Several new biomarkers are related to mortality in community acquired pneumonia (CAP). The aim of this study was to compare new biomarkers for the prediction of short and long-term all-cause mortality in CAP.
728 patients (59.0 +/- 18.2 years) with CAP were enrolled. Pro-adrenomedullin (MR-proADM), pro-atrial natriuretic peptide (MR-proANP), pro-arginin-vasopressin (Copeptin,), pro-endothelin-1 (CT-proET-1), procalcitonin (PCT), C-reactive protein (CRP), leukocyte count (WBC) and clinical CRB-65 score (based on confusion, blood pressure, respiratory rate and age) were determined on admission. Patients were followed up for 180 days.

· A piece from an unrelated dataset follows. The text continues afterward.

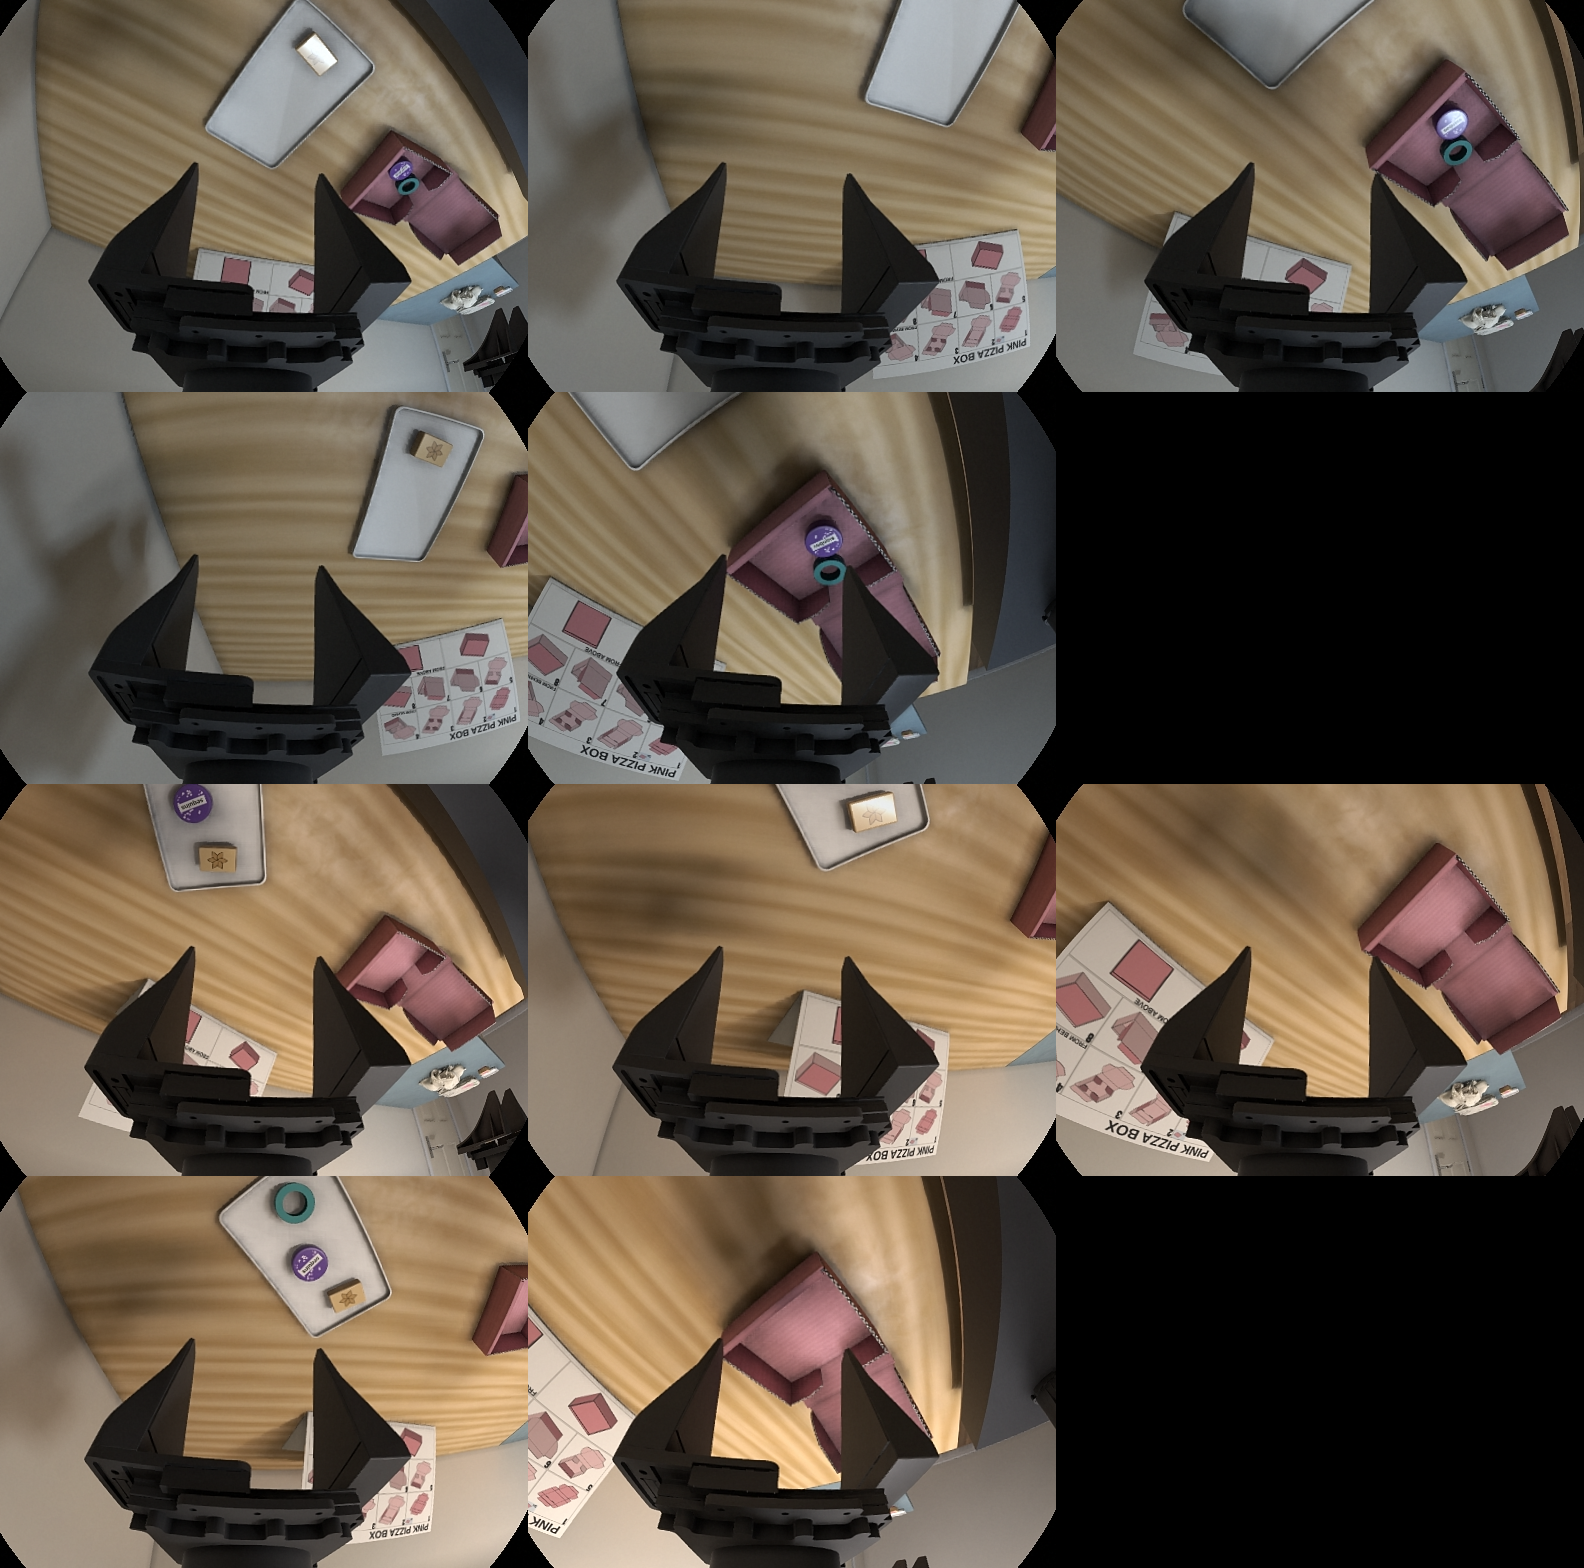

In patients who died of any cause within 28 and 180 days (2.5% and 5.1%, respectively), MR-proADM, MR-proANP, Copeptin, CT-proET-1 and PCT as well as CRB-65 were significantly higher compared to survivors. MR-proADM had the best performance for 28 days (HR 3.67) and 180 days (HR 2.84) survival. C-index of MR-proADM for 28 days survival (0.85) was superior to MR-proANP (0.81), Copeptin (0.78), CT-proET-1 (0.79) and CRB-65 (0.72) for the prediction of mortality. For prediction of mortality at 180 days, C-index of MR-proADM (0.78) was higher than MR-proANP (0.74), Copeptin (0.73), CT-proET-1 (0.76), PCT, CRP and WBC. MR-proADM was independent of CRB-65 and added prognostic information for short- and long-term mortality. MR-proADM was an independent and strong predictor of short- and long-term mortality.
It was concluded that all new biomarkers were good predictors of short- and long-term all-cause mortality, superior to inflammatory markers and at least comparable to CRB-65 score. MRproADM showed the best performance. A combination of CRB-65 with MR-proADM might be the best predictor for mortality.